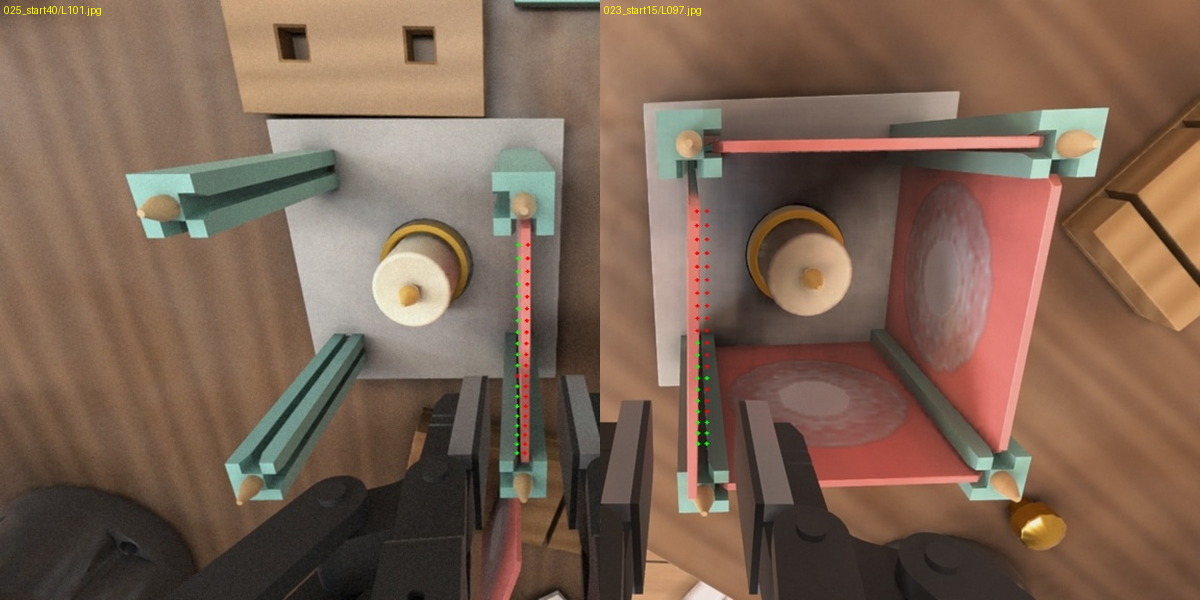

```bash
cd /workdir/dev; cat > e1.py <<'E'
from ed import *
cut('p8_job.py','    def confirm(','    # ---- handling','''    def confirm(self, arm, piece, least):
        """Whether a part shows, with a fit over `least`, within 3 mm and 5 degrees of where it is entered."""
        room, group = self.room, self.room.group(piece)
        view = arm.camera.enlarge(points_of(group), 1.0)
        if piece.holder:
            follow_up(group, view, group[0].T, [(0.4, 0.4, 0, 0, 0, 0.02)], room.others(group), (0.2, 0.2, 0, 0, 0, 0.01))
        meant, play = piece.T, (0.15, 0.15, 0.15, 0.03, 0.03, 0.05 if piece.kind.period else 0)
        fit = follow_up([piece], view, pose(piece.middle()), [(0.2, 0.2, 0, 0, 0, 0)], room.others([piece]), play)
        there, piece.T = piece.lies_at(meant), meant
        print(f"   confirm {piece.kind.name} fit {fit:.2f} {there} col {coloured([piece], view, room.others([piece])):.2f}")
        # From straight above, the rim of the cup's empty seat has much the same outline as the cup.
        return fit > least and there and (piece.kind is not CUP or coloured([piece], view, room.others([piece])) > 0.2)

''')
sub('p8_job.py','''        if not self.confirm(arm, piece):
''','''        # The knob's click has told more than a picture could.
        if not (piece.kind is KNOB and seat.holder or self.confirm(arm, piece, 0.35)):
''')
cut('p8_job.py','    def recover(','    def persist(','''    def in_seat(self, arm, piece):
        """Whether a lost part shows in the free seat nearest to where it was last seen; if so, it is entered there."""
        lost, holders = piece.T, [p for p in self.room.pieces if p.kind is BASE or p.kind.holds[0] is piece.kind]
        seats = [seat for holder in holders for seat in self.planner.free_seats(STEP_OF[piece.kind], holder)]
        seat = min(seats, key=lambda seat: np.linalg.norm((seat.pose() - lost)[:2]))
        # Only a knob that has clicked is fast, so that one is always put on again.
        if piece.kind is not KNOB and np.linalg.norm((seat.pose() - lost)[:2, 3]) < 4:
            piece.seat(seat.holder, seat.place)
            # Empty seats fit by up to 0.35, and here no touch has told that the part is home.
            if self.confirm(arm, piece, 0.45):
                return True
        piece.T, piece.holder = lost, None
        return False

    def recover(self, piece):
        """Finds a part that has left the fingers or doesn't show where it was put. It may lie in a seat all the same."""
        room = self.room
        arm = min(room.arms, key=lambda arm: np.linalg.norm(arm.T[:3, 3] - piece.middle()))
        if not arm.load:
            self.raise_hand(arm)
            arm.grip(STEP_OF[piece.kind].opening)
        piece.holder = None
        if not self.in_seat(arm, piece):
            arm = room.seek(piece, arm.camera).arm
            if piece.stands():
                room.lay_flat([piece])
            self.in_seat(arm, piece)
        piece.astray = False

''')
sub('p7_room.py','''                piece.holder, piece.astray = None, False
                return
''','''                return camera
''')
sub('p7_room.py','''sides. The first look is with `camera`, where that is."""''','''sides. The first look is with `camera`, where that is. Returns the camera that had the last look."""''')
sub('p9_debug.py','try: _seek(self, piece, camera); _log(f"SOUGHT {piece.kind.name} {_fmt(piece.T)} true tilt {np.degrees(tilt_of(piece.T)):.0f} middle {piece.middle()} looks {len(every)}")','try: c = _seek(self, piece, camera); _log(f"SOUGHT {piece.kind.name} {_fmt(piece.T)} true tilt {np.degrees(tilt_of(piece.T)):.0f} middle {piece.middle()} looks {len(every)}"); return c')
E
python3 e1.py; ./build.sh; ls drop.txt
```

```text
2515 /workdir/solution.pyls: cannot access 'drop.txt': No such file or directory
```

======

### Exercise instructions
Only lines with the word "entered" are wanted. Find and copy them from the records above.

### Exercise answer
        """Whether a part shows, with a fit over `least`, within 3 mm and 5 degrees of where it is entered."""
        """Whether a lost part shows in the free seat nearest to where it was last seen; if so, it is entered there."""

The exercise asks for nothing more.